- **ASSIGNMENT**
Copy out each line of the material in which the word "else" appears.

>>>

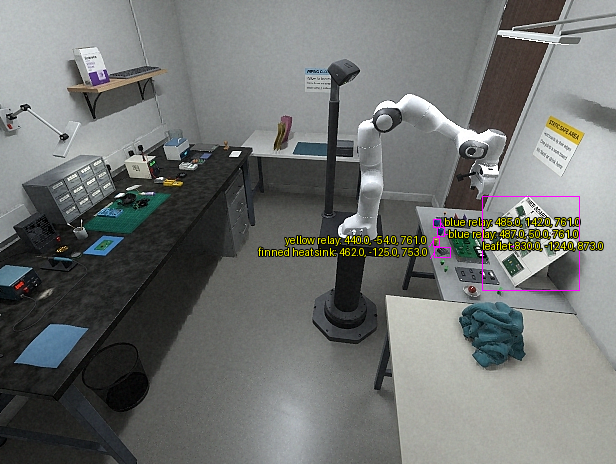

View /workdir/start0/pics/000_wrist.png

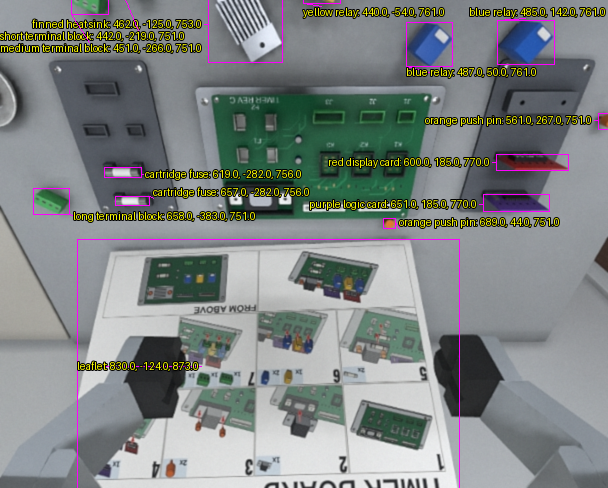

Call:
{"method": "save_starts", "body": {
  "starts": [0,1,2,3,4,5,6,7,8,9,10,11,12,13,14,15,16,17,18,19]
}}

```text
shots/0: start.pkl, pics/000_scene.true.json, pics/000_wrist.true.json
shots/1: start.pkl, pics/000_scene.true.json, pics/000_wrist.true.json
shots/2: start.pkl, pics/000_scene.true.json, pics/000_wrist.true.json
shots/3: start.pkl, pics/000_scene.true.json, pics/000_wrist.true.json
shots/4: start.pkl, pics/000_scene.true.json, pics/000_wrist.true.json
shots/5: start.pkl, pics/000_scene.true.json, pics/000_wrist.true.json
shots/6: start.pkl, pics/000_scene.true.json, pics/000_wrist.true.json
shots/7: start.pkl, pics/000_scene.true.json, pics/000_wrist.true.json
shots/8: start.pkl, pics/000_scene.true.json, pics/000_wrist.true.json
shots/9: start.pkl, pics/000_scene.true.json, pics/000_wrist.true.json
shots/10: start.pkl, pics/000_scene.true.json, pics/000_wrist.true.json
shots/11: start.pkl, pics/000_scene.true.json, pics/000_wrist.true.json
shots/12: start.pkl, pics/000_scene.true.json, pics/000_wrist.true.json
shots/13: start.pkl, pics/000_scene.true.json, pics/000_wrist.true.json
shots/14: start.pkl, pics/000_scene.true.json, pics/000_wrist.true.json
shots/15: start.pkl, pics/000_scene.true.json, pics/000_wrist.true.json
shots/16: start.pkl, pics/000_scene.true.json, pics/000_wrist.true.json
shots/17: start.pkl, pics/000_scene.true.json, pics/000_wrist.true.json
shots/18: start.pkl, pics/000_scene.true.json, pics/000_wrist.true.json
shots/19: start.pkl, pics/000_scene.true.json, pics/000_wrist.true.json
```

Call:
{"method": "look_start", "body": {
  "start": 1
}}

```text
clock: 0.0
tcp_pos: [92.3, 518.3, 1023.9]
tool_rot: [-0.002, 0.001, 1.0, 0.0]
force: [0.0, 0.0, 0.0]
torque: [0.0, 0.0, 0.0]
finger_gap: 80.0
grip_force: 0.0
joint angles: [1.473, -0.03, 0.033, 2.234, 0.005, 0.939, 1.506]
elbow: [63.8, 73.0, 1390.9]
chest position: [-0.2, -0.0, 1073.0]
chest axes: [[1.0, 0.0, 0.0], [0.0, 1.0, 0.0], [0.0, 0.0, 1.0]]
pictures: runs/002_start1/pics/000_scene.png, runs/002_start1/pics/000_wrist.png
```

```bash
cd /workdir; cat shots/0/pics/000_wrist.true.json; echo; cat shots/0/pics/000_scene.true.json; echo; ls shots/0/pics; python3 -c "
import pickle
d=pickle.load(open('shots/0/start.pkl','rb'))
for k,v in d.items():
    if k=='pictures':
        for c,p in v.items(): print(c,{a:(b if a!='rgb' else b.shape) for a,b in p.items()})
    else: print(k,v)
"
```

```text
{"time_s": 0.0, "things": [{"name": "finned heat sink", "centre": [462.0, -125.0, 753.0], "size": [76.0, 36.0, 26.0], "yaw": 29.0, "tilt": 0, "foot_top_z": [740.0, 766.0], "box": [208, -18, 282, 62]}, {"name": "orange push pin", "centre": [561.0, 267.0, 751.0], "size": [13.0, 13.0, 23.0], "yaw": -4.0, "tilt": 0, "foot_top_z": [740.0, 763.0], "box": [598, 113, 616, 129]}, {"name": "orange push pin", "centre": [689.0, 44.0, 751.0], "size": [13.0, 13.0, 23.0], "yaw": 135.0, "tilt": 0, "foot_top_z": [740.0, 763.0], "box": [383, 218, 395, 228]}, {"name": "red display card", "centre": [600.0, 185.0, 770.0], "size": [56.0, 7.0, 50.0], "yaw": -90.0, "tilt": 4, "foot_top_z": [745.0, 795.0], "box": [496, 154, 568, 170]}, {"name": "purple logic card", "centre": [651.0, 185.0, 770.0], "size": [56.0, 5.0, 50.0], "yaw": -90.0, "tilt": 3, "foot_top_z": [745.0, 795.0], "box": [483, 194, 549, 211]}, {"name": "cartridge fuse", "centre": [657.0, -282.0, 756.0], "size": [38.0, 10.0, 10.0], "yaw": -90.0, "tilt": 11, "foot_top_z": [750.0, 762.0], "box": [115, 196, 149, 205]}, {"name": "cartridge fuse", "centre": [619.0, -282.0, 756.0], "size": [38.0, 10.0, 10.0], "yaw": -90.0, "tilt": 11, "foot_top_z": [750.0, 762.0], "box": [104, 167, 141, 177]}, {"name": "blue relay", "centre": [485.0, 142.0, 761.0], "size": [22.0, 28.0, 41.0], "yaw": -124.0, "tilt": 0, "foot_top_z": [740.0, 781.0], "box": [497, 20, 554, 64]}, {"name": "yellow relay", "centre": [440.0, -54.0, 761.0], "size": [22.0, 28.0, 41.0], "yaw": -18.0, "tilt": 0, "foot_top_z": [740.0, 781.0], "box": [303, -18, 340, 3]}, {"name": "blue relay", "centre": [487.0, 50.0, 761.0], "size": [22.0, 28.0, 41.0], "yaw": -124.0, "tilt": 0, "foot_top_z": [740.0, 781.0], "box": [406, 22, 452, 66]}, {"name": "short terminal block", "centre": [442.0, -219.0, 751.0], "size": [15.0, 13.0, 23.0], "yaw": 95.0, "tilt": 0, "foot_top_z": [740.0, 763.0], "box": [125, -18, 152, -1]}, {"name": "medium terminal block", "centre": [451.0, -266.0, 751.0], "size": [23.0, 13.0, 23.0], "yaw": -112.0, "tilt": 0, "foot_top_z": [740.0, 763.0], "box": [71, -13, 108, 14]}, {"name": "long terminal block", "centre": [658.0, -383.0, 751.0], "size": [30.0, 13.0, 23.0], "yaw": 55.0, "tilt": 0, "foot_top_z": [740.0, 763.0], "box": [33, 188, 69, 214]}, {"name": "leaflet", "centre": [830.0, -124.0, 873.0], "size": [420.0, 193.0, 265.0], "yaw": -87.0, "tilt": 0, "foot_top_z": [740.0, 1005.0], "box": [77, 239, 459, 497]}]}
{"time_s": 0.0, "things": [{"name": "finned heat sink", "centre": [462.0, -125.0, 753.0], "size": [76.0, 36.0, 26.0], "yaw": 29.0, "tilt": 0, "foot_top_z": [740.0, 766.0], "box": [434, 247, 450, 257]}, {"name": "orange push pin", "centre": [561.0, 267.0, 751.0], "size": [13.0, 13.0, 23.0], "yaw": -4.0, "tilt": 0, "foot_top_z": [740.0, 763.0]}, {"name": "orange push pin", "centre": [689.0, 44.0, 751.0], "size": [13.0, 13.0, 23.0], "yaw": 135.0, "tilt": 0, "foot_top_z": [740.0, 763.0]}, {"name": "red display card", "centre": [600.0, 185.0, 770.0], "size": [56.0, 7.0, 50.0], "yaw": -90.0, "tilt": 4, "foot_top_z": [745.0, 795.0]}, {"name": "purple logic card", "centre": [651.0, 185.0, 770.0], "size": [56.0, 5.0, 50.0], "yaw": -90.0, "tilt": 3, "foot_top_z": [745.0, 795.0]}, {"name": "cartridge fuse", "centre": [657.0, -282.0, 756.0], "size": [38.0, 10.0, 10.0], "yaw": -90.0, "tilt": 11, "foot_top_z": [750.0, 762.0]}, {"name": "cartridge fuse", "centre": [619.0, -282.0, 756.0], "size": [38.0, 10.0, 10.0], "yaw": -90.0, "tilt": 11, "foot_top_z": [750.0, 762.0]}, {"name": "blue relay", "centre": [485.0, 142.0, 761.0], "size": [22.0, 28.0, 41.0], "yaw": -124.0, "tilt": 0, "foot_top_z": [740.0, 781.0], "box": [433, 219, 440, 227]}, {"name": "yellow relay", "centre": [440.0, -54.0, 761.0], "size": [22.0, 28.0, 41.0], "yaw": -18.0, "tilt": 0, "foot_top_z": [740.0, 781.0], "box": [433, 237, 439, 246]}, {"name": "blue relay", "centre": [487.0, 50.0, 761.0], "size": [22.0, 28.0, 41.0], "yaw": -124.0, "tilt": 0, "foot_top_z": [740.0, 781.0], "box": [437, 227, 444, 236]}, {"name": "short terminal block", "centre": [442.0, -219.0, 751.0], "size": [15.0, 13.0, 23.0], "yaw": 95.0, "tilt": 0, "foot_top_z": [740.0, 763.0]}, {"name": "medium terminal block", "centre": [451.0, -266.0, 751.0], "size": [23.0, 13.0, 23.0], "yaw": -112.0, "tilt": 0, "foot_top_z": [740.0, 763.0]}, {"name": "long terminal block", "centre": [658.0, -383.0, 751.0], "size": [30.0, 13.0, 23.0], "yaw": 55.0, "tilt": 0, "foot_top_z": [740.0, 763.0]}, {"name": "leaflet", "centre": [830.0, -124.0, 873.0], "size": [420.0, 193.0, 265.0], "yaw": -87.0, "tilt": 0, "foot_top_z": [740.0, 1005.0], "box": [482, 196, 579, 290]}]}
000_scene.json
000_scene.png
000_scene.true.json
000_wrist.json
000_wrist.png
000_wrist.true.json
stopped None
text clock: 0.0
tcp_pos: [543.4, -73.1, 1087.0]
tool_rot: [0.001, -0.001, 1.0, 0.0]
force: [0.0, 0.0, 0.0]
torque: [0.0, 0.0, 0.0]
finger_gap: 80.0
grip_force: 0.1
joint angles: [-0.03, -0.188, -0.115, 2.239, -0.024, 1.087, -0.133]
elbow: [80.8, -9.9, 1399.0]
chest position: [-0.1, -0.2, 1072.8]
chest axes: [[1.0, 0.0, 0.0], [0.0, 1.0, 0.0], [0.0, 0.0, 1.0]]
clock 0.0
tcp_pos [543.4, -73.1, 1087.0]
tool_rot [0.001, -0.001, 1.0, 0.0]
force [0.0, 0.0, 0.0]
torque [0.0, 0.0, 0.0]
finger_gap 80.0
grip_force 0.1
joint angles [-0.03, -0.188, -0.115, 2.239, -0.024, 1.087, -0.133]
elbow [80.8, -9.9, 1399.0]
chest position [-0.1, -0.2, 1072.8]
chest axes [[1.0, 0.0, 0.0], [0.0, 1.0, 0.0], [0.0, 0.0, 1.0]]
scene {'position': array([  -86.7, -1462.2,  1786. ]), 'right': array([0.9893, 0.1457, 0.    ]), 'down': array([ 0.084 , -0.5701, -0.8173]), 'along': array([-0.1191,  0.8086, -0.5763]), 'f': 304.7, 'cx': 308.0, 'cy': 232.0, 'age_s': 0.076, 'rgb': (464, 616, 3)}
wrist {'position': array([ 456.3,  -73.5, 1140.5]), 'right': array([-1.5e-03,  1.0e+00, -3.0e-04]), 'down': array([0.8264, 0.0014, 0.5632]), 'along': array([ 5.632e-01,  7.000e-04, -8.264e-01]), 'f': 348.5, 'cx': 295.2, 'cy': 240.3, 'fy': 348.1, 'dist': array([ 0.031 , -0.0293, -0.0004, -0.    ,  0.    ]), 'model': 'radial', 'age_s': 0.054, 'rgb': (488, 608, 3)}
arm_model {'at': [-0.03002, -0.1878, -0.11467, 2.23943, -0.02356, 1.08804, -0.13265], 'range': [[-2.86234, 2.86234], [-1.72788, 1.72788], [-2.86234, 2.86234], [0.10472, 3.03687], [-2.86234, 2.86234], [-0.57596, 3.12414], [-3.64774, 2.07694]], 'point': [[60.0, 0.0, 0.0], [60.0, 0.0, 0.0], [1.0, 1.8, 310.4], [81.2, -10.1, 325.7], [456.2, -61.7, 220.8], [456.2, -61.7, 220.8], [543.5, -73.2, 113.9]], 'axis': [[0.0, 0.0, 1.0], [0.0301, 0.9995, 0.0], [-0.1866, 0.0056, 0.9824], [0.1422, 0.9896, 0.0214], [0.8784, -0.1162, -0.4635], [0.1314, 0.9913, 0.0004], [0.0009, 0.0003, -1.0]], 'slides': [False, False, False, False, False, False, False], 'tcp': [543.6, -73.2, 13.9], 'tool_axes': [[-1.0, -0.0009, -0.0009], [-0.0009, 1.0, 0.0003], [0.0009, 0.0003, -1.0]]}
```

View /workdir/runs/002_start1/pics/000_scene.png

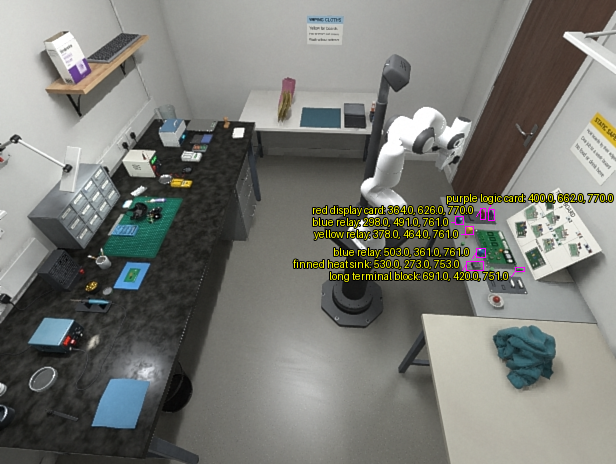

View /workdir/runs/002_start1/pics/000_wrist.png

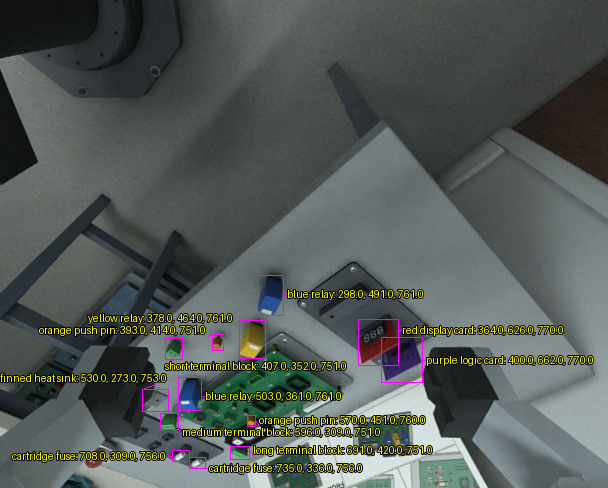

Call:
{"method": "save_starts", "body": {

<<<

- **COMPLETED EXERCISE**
        for c,p in v.items(): print(c,{a:(b if a!='rgb' else b.shape) for a,b in p.items()})
    else: print(k,v)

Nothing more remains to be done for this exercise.